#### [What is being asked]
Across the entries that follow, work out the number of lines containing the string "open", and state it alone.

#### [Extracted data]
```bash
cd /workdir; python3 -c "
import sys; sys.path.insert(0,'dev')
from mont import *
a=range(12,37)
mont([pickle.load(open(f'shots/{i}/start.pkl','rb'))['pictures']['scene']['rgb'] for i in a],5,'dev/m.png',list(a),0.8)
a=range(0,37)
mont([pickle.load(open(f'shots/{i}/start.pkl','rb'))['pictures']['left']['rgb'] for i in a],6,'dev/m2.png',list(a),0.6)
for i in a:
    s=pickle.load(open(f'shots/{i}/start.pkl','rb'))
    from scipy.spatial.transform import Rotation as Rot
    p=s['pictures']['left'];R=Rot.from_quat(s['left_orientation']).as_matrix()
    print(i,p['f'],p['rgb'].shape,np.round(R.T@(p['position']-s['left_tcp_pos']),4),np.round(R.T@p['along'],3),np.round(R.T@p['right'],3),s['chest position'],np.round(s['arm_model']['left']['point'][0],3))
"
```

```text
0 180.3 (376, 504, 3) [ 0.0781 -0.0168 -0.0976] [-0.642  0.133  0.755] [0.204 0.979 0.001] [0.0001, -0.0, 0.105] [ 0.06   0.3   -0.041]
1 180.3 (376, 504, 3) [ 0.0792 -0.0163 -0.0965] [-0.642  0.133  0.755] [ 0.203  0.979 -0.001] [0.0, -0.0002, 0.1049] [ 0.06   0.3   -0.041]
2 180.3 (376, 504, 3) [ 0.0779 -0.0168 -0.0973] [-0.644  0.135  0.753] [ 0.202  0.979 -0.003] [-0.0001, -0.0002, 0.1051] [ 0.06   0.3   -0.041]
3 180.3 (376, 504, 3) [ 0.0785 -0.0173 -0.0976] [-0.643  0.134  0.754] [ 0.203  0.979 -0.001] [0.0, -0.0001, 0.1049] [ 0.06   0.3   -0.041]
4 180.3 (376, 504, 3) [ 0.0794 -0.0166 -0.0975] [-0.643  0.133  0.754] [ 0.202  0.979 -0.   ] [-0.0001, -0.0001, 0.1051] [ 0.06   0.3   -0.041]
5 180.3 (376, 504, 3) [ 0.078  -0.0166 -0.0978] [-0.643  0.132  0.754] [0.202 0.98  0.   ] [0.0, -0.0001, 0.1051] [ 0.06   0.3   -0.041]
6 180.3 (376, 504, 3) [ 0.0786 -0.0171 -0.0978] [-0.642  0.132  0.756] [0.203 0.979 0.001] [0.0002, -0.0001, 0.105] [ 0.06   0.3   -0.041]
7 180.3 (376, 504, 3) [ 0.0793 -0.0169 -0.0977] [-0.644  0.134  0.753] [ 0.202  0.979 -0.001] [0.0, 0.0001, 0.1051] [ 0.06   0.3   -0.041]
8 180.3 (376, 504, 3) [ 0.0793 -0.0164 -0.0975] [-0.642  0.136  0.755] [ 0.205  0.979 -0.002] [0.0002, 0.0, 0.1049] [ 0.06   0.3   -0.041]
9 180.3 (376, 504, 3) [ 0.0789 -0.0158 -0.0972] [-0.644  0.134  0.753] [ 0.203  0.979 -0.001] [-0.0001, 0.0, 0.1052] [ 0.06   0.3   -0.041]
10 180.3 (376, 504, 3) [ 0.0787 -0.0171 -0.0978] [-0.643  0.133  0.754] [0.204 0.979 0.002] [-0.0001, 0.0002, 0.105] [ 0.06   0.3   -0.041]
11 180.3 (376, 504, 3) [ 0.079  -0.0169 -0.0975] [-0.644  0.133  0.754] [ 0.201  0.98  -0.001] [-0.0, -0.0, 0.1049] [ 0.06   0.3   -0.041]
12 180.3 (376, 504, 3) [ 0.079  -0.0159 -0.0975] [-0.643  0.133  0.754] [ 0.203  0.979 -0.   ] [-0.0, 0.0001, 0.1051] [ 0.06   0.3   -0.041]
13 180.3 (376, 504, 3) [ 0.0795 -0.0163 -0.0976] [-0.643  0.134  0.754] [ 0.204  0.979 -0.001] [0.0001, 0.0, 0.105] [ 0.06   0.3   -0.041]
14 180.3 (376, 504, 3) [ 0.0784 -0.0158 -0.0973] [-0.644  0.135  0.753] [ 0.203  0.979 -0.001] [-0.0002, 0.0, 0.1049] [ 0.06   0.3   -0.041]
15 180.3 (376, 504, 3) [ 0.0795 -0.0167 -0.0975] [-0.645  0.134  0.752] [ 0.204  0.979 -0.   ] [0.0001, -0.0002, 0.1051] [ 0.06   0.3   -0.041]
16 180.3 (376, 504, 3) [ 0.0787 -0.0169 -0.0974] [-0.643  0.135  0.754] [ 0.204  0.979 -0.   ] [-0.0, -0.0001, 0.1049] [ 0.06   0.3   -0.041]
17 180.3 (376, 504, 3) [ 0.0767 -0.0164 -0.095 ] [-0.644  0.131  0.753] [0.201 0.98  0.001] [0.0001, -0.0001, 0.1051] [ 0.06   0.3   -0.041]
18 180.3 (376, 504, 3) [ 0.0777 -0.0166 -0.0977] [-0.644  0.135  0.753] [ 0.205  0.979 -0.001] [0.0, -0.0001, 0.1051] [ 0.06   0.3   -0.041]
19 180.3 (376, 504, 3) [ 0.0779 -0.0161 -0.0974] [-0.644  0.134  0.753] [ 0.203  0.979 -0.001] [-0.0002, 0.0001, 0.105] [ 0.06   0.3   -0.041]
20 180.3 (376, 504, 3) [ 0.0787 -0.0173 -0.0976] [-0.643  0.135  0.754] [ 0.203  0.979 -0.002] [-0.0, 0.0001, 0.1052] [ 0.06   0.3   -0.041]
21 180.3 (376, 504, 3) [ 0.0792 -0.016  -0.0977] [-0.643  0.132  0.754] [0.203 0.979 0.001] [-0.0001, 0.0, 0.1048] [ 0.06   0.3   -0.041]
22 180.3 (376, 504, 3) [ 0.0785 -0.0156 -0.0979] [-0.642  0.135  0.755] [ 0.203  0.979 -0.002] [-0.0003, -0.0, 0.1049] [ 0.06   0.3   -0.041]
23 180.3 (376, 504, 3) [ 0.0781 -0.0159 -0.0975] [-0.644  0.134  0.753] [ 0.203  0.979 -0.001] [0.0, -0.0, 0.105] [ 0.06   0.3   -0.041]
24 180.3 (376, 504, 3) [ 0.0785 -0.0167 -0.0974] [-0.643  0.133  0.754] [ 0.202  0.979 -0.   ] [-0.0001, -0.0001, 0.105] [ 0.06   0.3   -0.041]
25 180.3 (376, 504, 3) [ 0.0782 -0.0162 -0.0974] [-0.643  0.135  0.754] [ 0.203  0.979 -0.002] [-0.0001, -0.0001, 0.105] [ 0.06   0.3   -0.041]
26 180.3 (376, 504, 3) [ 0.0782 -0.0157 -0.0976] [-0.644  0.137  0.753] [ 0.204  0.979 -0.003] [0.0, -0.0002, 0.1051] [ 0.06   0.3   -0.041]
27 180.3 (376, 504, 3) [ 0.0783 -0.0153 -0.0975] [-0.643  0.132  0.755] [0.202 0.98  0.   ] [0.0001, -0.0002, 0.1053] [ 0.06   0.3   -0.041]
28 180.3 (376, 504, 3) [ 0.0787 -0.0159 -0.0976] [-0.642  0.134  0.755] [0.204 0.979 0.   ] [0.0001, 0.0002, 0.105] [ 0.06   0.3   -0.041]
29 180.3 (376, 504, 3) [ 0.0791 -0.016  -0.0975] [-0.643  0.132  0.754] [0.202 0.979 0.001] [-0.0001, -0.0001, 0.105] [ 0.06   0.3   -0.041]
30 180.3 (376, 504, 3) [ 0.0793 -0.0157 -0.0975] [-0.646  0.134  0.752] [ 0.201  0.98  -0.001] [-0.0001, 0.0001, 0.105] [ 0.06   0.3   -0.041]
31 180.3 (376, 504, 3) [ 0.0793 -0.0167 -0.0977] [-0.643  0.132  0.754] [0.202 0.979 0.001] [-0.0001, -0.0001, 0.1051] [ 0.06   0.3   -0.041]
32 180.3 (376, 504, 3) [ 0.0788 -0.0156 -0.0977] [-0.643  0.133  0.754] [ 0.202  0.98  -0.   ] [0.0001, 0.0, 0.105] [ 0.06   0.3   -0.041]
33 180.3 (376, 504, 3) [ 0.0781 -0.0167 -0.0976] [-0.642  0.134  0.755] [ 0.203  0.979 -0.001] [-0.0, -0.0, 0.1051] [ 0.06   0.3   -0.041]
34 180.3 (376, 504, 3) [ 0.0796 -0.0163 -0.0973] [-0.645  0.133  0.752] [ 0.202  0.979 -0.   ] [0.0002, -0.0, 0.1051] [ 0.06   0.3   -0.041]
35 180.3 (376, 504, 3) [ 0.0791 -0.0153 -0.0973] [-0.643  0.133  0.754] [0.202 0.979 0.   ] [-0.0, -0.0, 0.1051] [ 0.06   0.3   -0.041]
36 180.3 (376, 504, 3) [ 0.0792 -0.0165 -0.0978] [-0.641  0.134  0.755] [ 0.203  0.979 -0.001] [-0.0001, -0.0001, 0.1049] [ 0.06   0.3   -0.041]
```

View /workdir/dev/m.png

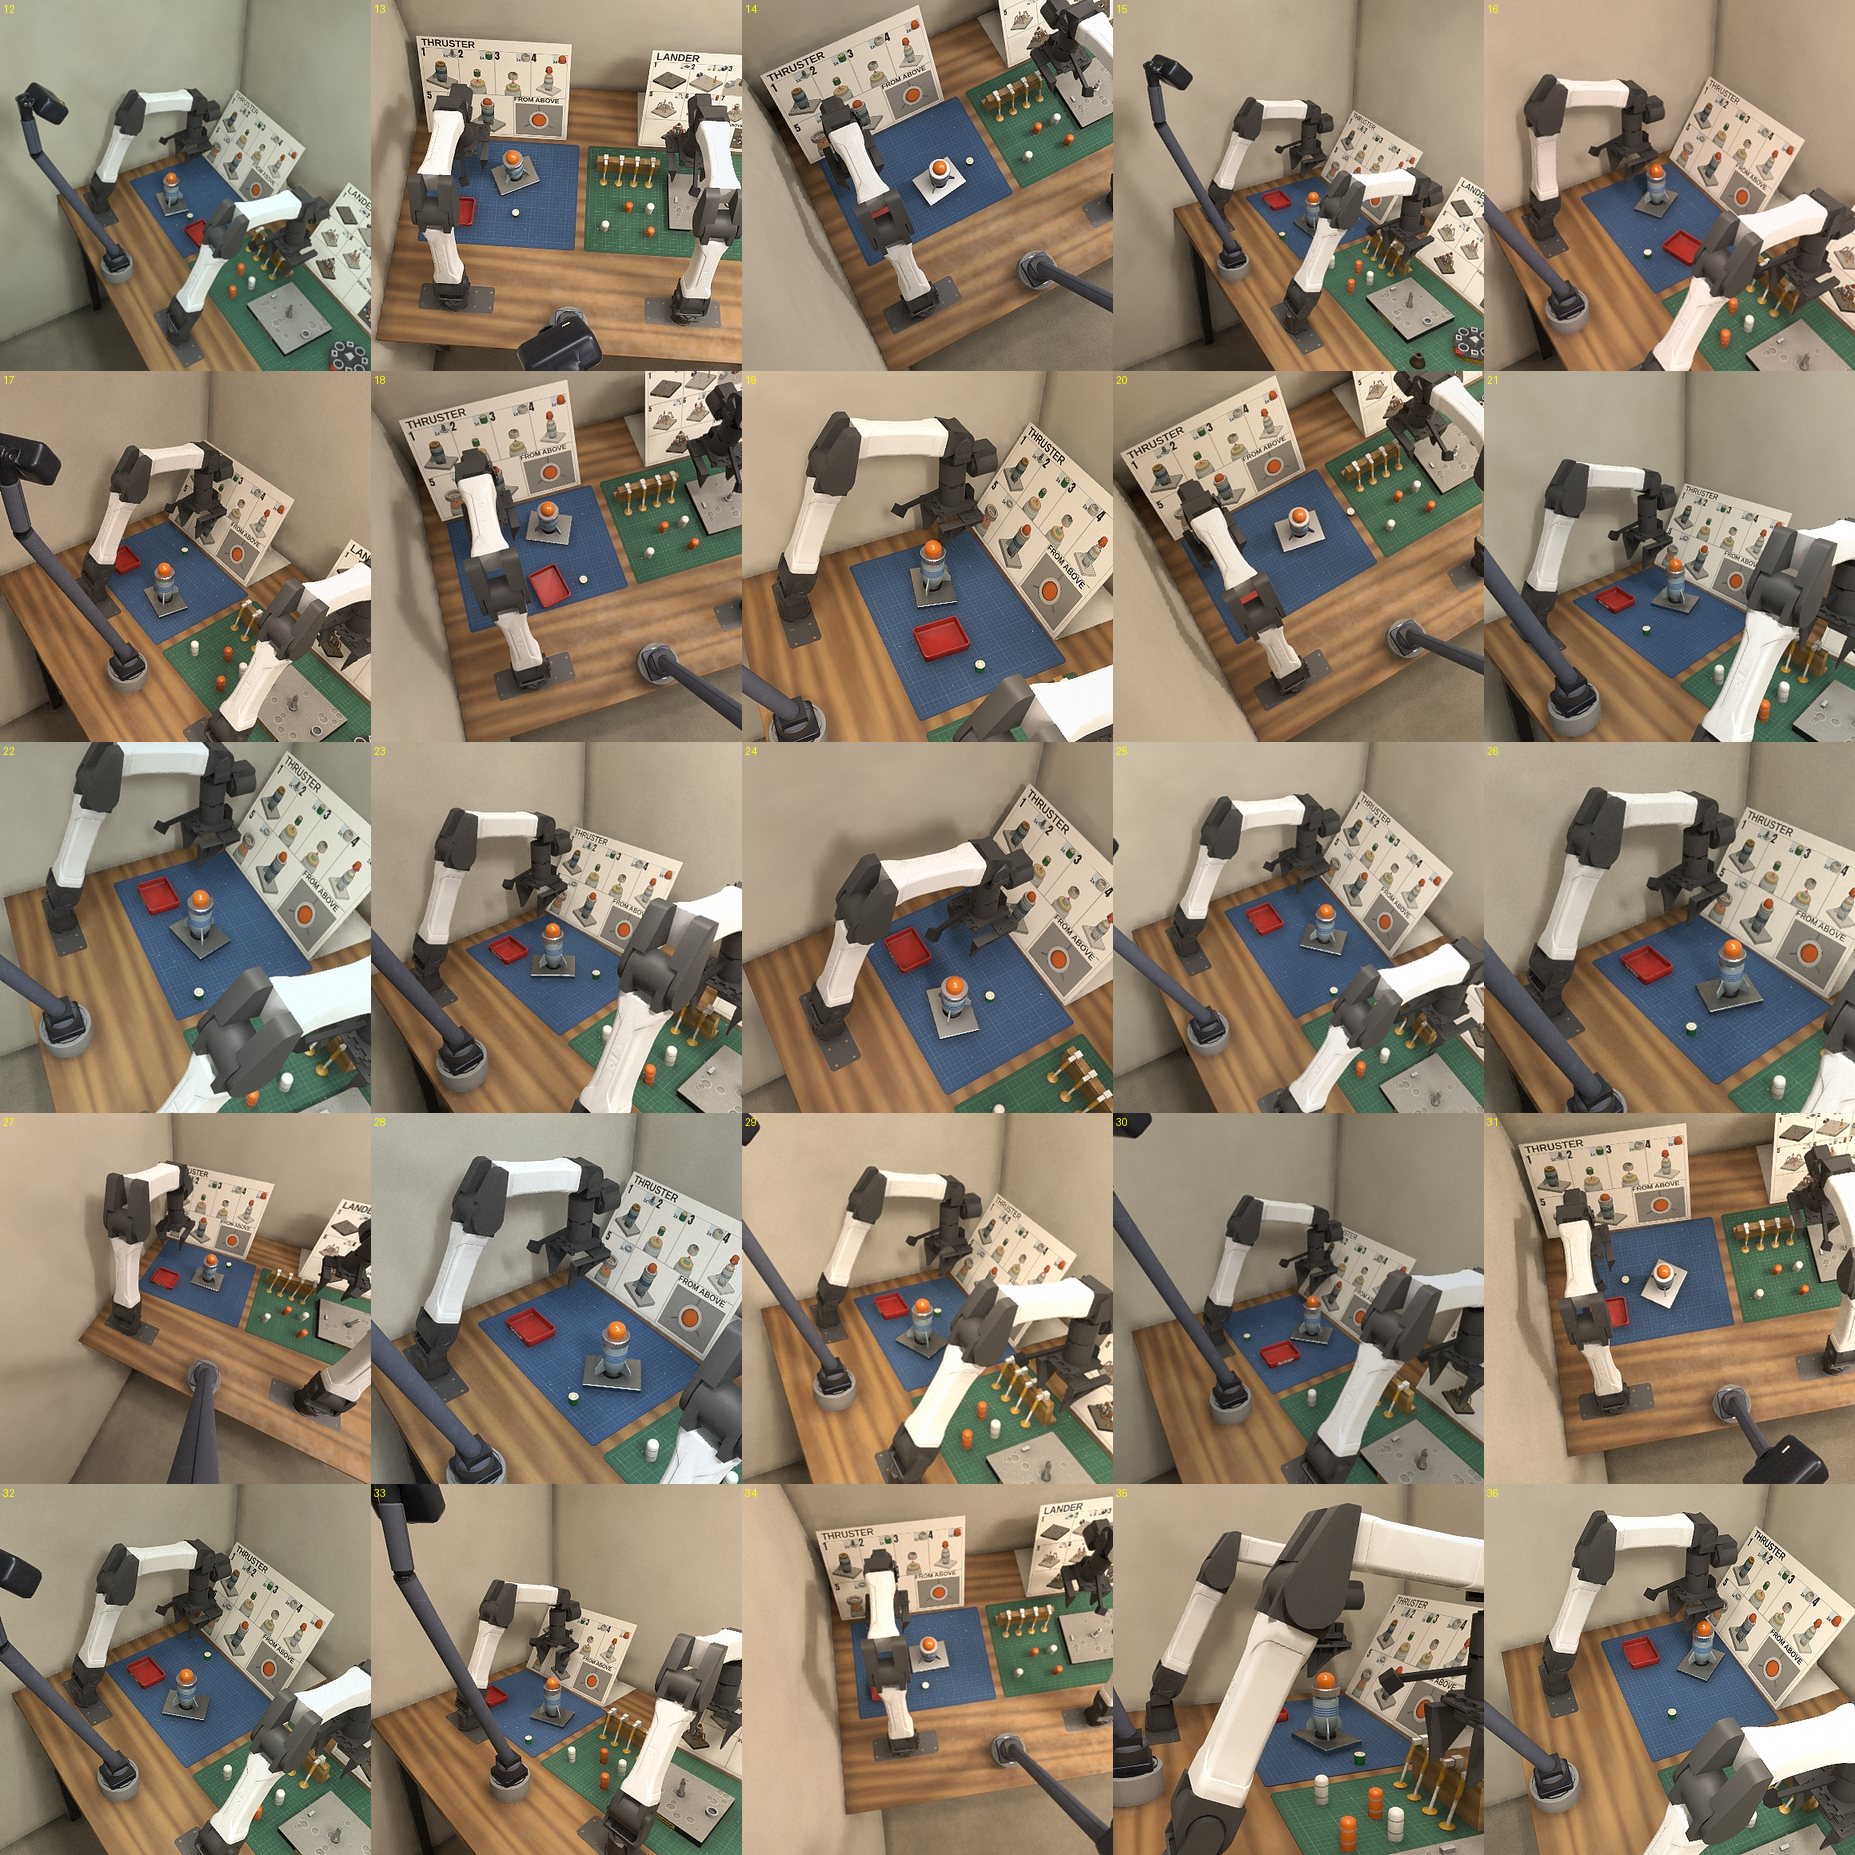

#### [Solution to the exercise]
3